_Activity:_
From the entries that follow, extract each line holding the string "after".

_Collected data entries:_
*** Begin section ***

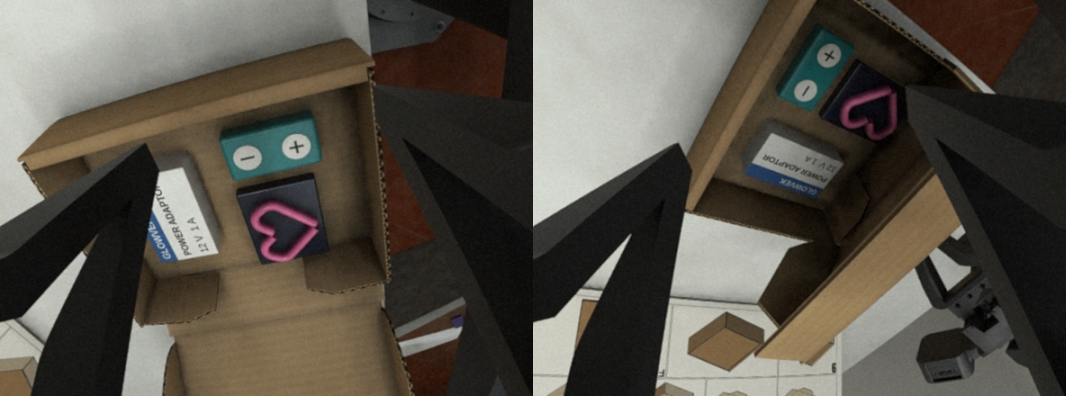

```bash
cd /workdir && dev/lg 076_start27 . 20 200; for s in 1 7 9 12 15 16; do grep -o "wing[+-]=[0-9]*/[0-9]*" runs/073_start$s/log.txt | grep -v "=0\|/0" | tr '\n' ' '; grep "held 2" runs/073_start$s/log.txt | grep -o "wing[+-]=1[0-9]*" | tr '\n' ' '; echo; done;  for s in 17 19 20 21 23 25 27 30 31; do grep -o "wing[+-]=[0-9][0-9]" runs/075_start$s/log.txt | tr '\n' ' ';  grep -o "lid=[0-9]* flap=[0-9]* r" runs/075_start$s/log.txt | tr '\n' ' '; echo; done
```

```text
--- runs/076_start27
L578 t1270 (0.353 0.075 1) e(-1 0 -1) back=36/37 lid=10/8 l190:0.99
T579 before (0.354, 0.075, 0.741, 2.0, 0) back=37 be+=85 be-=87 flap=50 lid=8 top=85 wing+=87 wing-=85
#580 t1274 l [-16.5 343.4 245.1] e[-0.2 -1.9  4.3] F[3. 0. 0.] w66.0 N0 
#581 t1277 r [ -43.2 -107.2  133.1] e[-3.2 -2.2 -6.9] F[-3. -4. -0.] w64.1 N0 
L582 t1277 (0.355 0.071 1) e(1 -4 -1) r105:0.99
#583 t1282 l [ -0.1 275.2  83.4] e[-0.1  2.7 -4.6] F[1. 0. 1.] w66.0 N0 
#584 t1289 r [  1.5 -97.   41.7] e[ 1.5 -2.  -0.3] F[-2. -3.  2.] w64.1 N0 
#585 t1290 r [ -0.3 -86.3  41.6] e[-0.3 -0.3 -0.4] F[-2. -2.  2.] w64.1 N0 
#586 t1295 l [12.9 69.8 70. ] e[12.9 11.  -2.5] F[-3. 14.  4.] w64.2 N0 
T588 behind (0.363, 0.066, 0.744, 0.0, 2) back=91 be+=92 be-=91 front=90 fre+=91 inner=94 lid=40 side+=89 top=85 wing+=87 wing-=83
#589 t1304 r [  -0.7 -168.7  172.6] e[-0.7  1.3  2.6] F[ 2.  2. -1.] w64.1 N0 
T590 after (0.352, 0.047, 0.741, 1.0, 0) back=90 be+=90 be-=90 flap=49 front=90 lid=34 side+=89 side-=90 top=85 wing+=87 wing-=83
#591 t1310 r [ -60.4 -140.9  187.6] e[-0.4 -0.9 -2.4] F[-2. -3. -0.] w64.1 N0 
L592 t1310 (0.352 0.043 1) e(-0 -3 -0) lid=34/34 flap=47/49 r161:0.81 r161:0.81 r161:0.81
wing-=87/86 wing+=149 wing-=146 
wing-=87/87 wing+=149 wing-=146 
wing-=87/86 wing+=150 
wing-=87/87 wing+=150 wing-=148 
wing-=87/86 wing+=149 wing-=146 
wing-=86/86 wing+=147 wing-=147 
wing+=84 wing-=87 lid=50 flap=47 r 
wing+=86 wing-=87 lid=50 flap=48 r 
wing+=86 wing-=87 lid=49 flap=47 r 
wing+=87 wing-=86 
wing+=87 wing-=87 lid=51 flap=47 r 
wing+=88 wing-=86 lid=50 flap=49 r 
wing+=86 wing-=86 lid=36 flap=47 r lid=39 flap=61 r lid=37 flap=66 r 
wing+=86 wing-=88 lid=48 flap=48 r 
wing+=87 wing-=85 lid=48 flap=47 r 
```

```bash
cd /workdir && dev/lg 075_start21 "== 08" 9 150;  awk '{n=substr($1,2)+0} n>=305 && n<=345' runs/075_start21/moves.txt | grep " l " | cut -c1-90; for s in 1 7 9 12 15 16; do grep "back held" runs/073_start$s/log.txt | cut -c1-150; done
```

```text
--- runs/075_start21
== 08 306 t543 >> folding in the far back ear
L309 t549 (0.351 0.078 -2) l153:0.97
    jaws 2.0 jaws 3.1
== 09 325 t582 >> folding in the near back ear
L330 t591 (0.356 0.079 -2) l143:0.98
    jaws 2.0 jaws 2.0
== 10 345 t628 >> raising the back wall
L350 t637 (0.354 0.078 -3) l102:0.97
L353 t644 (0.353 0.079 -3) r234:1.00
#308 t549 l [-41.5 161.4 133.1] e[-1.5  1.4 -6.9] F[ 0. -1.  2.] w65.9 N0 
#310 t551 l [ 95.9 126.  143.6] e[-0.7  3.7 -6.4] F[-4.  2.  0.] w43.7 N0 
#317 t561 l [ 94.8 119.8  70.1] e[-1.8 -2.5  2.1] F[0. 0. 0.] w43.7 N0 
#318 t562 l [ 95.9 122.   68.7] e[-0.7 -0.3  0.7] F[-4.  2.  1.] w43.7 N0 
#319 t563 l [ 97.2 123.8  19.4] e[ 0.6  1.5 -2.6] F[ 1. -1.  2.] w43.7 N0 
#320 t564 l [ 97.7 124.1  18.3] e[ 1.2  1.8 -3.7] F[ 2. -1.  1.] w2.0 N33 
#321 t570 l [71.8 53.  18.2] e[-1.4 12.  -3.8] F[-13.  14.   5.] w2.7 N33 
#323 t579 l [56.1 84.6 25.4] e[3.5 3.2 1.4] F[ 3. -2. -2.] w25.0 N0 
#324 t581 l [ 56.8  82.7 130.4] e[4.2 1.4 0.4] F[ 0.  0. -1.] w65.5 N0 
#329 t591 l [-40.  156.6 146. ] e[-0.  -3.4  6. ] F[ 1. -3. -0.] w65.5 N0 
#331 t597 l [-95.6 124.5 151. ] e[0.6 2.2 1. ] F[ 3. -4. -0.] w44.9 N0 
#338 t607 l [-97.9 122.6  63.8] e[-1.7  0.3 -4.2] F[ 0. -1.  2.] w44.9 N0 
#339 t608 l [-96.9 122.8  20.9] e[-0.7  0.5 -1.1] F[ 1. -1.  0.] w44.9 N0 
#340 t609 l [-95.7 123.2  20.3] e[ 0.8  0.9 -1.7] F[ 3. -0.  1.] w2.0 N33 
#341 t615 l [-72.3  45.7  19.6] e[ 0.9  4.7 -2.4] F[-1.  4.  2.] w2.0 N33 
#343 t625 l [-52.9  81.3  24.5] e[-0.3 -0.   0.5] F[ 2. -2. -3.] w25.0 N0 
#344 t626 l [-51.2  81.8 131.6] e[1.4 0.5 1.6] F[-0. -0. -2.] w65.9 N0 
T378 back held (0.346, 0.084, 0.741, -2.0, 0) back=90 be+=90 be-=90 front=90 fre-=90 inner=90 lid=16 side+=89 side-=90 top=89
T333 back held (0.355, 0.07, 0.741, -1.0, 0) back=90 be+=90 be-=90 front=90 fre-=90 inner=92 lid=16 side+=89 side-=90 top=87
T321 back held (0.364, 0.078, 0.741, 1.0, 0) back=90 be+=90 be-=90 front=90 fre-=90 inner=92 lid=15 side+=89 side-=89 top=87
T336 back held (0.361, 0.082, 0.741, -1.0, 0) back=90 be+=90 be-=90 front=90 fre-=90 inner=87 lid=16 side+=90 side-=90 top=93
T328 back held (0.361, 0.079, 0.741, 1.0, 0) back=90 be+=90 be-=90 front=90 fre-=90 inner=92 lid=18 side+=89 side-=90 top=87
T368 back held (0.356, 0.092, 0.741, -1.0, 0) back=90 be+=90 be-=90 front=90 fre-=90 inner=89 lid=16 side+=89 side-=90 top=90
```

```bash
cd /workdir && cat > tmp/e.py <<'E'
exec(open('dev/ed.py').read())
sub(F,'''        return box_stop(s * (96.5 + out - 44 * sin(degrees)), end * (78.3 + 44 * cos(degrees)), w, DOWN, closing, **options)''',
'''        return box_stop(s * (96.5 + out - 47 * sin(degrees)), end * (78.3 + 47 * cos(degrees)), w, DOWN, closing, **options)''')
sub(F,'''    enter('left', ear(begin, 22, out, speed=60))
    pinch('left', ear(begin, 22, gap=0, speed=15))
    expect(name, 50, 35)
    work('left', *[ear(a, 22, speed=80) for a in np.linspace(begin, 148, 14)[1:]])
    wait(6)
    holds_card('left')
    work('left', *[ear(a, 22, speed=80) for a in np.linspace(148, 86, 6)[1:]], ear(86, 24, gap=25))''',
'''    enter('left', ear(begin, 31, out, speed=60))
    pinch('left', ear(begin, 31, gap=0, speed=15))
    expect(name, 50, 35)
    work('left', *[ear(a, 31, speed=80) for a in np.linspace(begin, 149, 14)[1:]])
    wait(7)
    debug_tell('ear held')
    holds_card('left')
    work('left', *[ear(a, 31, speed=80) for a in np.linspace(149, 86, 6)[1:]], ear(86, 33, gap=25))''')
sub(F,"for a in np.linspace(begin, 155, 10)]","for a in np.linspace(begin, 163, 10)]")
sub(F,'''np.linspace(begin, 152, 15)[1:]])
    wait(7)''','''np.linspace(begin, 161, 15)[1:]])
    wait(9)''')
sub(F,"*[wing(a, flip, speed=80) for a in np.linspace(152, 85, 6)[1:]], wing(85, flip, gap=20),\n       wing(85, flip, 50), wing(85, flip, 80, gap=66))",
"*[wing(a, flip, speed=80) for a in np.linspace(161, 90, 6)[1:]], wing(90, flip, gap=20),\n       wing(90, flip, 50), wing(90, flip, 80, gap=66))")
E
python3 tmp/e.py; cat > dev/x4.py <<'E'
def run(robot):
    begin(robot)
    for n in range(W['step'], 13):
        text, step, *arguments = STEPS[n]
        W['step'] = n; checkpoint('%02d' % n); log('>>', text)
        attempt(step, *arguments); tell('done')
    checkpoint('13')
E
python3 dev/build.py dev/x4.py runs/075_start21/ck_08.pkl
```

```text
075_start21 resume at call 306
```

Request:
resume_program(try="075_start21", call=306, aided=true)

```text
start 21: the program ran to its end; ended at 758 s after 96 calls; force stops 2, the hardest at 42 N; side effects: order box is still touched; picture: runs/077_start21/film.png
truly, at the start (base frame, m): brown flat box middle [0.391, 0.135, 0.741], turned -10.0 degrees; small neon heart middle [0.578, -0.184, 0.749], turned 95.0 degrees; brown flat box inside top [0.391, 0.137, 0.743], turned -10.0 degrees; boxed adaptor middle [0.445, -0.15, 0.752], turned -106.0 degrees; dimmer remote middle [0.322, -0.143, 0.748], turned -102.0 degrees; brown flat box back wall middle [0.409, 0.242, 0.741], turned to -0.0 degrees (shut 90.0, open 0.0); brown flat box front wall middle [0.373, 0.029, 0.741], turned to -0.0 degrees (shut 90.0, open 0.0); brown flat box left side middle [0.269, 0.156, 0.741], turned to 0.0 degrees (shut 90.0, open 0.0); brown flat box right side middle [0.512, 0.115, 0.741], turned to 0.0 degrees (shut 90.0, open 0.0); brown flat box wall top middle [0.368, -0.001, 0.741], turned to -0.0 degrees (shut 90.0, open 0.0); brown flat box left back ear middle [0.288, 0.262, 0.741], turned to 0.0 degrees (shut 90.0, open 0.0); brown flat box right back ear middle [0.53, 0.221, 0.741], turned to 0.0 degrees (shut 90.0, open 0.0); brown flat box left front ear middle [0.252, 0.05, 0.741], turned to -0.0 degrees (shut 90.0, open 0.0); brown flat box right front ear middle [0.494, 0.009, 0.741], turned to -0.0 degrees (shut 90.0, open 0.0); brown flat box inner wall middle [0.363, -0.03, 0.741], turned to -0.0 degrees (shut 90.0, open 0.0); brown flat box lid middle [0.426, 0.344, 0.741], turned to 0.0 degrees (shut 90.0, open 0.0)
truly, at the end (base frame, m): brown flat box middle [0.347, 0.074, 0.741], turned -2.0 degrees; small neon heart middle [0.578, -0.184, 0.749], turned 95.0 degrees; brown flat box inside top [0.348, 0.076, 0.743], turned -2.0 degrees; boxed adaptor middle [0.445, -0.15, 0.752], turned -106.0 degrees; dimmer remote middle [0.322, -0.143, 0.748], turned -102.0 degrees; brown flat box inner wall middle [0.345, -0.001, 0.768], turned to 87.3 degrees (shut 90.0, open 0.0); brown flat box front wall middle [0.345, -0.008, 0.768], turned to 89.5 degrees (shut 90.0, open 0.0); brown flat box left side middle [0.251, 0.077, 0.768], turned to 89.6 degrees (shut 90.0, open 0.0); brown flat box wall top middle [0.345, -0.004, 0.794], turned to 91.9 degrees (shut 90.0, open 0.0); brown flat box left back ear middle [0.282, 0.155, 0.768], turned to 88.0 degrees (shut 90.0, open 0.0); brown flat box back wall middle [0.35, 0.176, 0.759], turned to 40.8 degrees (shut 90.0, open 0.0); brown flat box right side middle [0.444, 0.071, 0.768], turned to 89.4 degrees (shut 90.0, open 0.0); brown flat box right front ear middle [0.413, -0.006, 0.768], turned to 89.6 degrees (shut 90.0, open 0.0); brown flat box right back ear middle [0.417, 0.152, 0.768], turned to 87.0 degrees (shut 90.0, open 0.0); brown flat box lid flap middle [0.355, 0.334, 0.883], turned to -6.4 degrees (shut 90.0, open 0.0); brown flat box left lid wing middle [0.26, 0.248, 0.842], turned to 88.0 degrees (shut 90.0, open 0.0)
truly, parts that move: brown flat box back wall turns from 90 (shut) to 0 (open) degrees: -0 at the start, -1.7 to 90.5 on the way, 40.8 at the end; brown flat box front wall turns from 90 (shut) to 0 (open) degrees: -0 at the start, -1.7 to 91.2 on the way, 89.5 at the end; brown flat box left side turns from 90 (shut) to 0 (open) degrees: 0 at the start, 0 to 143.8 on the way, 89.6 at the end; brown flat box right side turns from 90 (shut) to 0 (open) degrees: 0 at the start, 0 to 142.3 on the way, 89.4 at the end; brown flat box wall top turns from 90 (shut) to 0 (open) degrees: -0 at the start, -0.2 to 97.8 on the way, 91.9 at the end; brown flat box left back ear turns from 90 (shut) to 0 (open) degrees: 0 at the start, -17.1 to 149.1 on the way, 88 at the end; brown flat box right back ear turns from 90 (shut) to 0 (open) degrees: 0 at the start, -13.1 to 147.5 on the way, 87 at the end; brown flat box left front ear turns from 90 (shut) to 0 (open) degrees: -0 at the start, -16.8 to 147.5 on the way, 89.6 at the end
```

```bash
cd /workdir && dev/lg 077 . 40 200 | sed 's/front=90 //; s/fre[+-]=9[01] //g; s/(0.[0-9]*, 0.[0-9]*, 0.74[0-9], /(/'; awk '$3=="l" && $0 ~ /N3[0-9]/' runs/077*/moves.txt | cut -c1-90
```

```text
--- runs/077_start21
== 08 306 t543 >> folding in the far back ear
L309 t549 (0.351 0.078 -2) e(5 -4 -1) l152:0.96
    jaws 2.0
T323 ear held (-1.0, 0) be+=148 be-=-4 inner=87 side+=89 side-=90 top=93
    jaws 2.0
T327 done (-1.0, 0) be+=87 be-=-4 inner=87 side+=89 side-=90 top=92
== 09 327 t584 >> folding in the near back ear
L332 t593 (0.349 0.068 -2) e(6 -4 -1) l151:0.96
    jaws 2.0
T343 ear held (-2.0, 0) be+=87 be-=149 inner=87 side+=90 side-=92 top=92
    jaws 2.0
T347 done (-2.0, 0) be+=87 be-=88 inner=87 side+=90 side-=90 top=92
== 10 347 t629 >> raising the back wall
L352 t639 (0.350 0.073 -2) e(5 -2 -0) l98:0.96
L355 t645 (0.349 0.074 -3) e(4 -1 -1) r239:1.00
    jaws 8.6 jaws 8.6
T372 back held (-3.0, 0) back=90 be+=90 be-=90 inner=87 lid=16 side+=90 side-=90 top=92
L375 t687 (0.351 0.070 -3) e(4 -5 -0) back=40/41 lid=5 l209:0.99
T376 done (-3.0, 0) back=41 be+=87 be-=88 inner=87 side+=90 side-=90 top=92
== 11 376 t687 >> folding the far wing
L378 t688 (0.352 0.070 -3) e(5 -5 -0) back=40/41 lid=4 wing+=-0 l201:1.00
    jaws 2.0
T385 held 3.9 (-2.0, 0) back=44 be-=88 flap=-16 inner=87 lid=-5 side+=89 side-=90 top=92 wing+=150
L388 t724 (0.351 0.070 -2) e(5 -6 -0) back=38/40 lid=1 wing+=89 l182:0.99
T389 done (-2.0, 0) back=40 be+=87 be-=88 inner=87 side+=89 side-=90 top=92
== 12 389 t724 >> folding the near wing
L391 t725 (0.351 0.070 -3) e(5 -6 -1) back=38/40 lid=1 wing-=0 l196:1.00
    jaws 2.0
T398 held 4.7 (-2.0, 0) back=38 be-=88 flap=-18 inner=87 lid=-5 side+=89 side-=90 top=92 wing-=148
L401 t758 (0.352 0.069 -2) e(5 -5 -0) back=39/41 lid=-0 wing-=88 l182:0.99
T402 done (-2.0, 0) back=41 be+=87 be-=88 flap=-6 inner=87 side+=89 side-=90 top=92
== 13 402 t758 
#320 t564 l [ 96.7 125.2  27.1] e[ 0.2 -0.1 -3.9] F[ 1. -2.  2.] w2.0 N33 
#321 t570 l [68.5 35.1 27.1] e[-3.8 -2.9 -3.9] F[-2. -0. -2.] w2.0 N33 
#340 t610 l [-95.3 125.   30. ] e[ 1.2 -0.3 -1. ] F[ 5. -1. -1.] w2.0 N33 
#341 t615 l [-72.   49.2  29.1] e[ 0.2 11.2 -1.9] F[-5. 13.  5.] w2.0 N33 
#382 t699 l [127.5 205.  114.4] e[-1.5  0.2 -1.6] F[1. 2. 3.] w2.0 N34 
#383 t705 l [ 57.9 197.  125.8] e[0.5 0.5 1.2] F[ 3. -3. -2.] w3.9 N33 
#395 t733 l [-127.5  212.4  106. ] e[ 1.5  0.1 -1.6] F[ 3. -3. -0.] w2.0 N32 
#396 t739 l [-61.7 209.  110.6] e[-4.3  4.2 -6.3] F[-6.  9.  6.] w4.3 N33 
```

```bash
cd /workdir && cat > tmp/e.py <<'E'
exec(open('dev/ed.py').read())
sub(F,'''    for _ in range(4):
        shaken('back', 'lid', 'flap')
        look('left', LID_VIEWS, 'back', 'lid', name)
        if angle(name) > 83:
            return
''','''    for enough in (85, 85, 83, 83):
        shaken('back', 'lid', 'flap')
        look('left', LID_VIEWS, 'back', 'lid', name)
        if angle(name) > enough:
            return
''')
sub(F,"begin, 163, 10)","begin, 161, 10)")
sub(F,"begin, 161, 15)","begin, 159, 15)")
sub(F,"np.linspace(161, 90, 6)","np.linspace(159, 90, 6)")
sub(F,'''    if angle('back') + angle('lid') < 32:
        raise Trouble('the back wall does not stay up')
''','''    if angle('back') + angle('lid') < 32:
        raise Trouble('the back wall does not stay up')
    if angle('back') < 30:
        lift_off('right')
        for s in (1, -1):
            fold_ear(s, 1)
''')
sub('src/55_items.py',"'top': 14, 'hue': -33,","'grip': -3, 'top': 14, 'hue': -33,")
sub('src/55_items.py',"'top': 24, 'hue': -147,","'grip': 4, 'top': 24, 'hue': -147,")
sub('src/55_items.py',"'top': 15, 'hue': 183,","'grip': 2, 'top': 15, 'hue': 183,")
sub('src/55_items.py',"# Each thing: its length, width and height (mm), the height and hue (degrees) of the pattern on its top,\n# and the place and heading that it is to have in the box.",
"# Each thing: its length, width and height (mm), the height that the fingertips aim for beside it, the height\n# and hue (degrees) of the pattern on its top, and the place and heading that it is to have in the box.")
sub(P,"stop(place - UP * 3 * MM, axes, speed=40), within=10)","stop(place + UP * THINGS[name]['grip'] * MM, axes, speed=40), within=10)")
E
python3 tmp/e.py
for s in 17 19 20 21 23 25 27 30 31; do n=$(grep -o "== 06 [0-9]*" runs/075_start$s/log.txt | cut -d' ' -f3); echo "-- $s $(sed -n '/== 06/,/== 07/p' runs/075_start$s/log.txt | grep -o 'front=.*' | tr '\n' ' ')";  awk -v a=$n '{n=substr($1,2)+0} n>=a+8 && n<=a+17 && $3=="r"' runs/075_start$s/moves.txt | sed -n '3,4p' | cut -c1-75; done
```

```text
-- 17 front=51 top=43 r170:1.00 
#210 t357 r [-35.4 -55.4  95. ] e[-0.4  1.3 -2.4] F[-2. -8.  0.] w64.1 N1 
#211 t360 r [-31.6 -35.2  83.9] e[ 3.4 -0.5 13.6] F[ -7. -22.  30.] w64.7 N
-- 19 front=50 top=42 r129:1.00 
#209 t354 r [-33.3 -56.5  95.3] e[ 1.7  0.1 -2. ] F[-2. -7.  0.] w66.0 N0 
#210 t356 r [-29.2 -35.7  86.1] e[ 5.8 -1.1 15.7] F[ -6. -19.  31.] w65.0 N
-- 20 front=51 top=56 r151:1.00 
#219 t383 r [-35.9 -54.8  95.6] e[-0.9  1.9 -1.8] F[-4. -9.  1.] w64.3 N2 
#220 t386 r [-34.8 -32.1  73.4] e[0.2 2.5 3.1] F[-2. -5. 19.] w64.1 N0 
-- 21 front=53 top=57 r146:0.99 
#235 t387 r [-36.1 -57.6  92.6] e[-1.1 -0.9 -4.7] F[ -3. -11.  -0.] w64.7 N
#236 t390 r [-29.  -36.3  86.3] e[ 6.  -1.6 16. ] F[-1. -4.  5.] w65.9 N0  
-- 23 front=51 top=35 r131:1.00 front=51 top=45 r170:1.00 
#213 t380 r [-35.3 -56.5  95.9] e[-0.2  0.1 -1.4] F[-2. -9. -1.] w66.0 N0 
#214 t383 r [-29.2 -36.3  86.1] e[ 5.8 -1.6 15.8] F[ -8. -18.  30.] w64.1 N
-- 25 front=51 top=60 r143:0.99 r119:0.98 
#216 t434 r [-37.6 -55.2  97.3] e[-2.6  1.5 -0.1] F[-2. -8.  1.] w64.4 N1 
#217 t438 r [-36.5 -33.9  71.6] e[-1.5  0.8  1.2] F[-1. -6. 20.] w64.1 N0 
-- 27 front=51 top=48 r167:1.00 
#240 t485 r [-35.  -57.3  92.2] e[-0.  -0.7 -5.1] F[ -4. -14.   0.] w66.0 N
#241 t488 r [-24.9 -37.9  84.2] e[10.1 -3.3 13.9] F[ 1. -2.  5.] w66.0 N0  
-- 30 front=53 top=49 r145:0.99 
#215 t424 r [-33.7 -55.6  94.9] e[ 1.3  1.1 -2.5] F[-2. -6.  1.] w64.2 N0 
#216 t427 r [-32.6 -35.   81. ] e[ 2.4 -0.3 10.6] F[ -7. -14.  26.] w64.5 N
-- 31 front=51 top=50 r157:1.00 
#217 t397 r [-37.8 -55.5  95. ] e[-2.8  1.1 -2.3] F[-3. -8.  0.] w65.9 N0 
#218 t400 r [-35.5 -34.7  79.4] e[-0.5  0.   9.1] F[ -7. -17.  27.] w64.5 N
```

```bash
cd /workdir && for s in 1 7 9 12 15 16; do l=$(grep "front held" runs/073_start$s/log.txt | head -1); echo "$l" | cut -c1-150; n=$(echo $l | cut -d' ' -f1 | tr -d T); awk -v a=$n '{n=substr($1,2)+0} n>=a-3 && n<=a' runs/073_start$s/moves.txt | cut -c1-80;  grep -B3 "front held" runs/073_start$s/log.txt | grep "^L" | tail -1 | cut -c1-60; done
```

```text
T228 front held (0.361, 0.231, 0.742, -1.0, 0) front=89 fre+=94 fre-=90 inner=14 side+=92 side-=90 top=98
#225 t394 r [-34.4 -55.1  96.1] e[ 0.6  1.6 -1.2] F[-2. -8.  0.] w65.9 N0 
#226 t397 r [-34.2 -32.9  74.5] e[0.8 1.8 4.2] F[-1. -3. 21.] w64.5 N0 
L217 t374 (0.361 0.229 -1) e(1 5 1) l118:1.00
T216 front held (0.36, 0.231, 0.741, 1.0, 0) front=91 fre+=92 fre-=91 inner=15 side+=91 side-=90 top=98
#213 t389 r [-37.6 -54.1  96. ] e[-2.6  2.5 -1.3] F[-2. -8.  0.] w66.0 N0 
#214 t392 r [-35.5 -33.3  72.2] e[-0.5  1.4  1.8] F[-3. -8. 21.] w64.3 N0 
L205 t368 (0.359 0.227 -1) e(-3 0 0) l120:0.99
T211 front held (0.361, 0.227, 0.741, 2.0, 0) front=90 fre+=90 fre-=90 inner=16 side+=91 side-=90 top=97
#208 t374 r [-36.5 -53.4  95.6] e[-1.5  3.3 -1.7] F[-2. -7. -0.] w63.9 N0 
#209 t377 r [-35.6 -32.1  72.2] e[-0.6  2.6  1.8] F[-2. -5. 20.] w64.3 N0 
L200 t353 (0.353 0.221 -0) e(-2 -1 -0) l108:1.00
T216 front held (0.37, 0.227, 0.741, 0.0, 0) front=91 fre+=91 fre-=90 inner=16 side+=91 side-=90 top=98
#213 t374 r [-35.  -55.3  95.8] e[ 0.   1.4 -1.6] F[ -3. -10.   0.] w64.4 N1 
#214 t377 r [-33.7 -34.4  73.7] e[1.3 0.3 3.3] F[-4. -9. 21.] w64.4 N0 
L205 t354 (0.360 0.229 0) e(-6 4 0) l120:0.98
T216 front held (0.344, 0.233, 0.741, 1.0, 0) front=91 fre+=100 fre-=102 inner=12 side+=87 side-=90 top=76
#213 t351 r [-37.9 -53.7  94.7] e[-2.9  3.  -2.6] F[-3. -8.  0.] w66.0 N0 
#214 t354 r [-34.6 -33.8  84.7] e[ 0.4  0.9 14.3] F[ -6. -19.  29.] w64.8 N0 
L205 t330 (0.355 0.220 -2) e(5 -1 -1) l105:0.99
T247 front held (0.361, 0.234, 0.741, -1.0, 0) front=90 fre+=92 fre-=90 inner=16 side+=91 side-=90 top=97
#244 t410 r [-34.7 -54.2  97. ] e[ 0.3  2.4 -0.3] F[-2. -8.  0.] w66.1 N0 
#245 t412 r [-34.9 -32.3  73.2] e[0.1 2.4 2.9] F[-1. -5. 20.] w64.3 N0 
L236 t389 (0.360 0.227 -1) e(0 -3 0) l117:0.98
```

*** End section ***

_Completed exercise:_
T590 after (0.352, 0.047, 0.741, 1.0, 0) back=90 be+=90 be-=90 flap=49 front=90 lid=34 side+=89 side-=90 top=85 wing+=87 wing-=83
start 21: the program ran to its end; ended at 758 s after 96 calls; force stops 2, the hardest at 42 N; side effects: order box is still touched; picture: runs/077_start21/film.png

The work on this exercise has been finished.